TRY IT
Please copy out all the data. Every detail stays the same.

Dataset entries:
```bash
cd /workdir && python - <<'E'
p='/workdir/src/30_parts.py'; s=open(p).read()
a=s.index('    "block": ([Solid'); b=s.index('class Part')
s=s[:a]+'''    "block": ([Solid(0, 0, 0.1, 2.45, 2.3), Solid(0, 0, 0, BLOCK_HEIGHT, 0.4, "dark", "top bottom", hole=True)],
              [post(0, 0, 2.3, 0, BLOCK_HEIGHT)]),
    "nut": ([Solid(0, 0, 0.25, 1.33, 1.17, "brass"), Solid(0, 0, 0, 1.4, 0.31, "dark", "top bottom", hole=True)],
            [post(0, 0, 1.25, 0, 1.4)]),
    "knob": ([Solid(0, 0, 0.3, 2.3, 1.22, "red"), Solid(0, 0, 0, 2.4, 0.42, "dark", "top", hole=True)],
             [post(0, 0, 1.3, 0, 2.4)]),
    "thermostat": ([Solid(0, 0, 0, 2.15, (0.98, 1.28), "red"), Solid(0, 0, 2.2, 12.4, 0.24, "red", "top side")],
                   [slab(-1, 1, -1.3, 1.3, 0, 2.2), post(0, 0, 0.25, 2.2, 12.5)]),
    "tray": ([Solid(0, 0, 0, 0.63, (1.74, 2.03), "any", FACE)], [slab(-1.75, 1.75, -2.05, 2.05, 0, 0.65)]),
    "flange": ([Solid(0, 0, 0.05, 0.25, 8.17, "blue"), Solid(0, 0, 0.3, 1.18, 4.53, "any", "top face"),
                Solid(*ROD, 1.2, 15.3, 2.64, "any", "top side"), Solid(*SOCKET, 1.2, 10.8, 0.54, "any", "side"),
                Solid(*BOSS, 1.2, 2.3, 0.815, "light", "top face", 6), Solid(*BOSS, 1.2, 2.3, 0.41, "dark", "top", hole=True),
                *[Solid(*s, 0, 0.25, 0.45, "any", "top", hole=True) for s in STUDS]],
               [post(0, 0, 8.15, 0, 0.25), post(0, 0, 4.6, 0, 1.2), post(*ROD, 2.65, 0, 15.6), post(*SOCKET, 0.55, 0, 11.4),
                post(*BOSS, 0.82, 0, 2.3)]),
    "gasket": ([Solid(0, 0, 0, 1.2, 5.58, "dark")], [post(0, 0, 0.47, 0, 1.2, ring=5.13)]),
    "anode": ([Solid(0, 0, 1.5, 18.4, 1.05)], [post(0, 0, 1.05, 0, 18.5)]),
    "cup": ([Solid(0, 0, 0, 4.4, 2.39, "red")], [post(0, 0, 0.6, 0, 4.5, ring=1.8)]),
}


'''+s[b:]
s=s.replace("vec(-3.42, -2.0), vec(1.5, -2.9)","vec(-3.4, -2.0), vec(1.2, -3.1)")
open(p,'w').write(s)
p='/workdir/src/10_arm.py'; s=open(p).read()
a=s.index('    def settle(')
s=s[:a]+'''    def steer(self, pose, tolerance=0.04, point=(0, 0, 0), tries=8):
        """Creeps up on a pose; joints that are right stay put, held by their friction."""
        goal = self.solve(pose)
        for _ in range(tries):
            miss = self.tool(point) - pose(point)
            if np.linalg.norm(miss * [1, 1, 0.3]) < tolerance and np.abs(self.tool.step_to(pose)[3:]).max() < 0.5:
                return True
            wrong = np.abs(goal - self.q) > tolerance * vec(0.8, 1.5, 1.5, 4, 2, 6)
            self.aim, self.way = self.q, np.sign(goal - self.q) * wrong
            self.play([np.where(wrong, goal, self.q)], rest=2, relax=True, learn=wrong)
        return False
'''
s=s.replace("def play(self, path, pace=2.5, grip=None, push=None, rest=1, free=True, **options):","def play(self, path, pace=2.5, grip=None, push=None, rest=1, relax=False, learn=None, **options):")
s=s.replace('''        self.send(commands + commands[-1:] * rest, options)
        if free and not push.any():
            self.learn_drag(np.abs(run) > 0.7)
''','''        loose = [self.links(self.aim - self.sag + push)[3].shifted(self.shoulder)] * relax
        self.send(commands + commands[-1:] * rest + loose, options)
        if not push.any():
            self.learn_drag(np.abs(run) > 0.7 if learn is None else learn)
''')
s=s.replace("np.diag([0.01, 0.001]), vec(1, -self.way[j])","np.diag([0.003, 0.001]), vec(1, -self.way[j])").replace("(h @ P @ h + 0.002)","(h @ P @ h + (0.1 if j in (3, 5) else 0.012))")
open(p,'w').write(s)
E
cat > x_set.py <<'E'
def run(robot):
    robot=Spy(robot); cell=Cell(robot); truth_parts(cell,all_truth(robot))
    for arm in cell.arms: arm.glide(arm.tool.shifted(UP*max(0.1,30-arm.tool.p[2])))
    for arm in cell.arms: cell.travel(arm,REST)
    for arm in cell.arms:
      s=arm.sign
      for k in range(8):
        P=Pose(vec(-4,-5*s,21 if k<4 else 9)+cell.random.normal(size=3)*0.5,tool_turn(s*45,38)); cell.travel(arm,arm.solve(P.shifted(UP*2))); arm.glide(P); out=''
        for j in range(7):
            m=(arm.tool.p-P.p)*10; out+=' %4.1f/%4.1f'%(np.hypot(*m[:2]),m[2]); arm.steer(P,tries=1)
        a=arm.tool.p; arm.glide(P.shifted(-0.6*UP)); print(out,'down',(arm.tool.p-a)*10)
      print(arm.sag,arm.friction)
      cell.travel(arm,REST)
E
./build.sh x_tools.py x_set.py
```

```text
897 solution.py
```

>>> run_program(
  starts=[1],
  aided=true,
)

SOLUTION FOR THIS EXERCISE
```bash
cd /workdir && python - <<'E'
p='/workdir/src/30_parts.py'; s=open(p).read()
a=s.index('    "block": ([Solid'); b=s.index('class Part')
s=s[:a]+'''    "block": ([Solid(0, 0, 0.1, 2.45, 2.3), Solid(0, 0, 0, BLOCK_HEIGHT, 0.4, "dark", "top bottom", hole=True)],
              [post(0, 0, 2.3, 0, BLOCK_HEIGHT)]),
    "nut": ([Solid(0, 0, 0.25, 1.33, 1.17, "brass"), Solid(0, 0, 0, 1.4, 0.31, "dark", "top bottom", hole=True)],
            [post(0, 0, 1.25, 0, 1.4)]),
    "knob": ([Solid(0, 0, 0.3, 2.3, 1.22, "red"), Solid(0, 0, 0, 2.4, 0.42, "dark", "top", hole=True)],
             [post(0, 0, 1.3, 0, 2.4)]),
    "thermostat": ([Solid(0, 0, 0, 2.15, (0.98, 1.28), "red"), Solid(0, 0, 2.2, 12.4, 0.24, "red", "top side")],
                   [slab(-1, 1, -1.3, 1.3, 0, 2.2), post(0, 0, 0.25, 2.2, 12.5)]),
    "tray": ([Solid(0, 0, 0, 0.63, (1.74, 2.03), "any", FACE)], [slab(-1.75, 1.75, -2.05, 2.05, 0, 0.65)]),
    "flange": ([Solid(0, 0, 0.05, 0.25, 8.17, "blue"), Solid(0, 0, 0.3, 1.18, 4.53, "any", "top face"),
                Solid(*ROD, 1.2, 15.3, 2.64, "any", "top side"), Solid(*SOCKET, 1.2, 10.8, 0.54, "any", "side"),
                Solid(*BOSS, 1.2, 2.3, 0.815, "light", "top face", 6), Solid(*BOSS, 1.2, 2.3, 0.41, "dark", "top", hole=True),
                *[Solid(*s, 0, 0.25, 0.45, "any", "top", hole=True) for s in STUDS]],
               [post(0, 0, 8.15, 0, 0.25), post(0, 0, 4.6, 0, 1.2), post(*ROD, 2.65, 0, 15.6), post(*SOCKET, 0.55, 0, 11.4),
                post(*BOSS, 0.82, 0, 2.3)]),
    "gasket": ([Solid(0, 0, 0, 1.2, 5.58, "dark")], [post(0, 0, 0.47, 0, 1.2, ring=5.13)]),
    "anode": ([Solid(0, 0, 1.5, 18.4, 1.05)], [post(0, 0, 1.05, 0, 18.5)]),
    "cup": ([Solid(0, 0, 0, 4.4, 2.39, "red")], [post(0, 0, 0.6, 0, 4.5, ring=1.8)]),
}


'''+s[b:]
s=s.replace("vec(-3.42, -2.0), vec(1.5, -2.9)","vec(-3.4, -2.0), vec(1.2, -3.1)")
open(p,'w').write(s)
p='/workdir/src/10_arm.py'; s=open(p).read()
a=s.index('    def settle(')
s=s[:a]+'''    def steer(self, pose, tolerance=0.04, point=(0, 0, 0), tries=8):
        """Creeps up on a pose; joints that are right stay put, held by their friction."""
        goal = self.solve(pose)
        for _ in range(tries):
            miss = self.tool(point) - pose(point)
            if np.linalg.norm(miss * [1, 1, 0.3]) < tolerance and np.abs(self.tool.step_to(pose)[3:]).max() < 0.5:
                return True
            wrong = np.abs(goal - self.q) > tolerance * vec(0.8, 1.5, 1.5, 4, 2, 6)
            self.aim, self.way = self.q, np.sign(goal - self.q) * wrong
            self.play([np.where(wrong, goal, self.q)], rest=2, relax=True, learn=wrong)
        return False
'''
s=s.replace("def play(self, path, pace=2.5, grip=None, push=None, rest=1, free=True, **options):","def play(self, path, pace=2.5, grip=None, push=None, rest=1, relax=False, learn=None, **options):")
s=s.replace('''        self.send(commands + commands[-1:] * rest, options)
        if free and not push.any():
            self.learn_drag(np.abs(run) > 0.7)
''','''        loose = [self.links(self.aim - self.sag + push)[3].shifted(self.shoulder)] * relax
        self.send(commands + commands[-1:] * rest + loose, options)
        if not push.any():
            self.learn_drag(np.abs(run) > 0.7 if learn is None else learn)
''')
s=s.replace("np.diag([0.01, 0.001]), vec(1, -self.way[j])","np.diag([0.003, 0.001]), vec(1, -self.way[j])").replace("(h @ P @ h + 0.002)","(h @ P @ h + (0.1 if j in (3, 5) else 0.012))")
open(p,'w').write(s)
E
cat > x_set.py <<'E'
def run(robot):
    robot=Spy(robot); cell=Cell(robot); truth_parts(cell,all_truth(robot))
    for arm in cell.arms: arm.glide(arm.tool.shifted(UP*max(0.1,30-arm.tool.p[2])))
    for arm in cell.arms: cell.travel(arm,REST)
    for arm in cell.arms:
      s=arm.sign
      for k in range(8):
        P=Pose(vec(-4,-5*s,21 if k<4 else 9)+cell.random.normal(size=3)*0.5,tool_turn(s*45,38)); cell.travel(arm,arm.solve(P.shifted(UP*2))); arm.glide(P); out=''
        for j in range(7):
            m=(arm.tool.p-P.p)*10; out+=' %4.1f/%4.1f'%(np.hypot(*m[:2]),m[2]); arm.steer(P,tries=1)
        a=arm.tool.p; arm.glide(P.shifted(-0.6*UP)); print(out,'down',(arm.tool.p-a)*10)
      print(arm.sag,arm.friction)
      cell.travel(arm,REST)
E
./build.sh x_tools.py x_set.py
```

```text
897 solution.py
```

>>> run_program(
  starts=[1],
  aided=true,
)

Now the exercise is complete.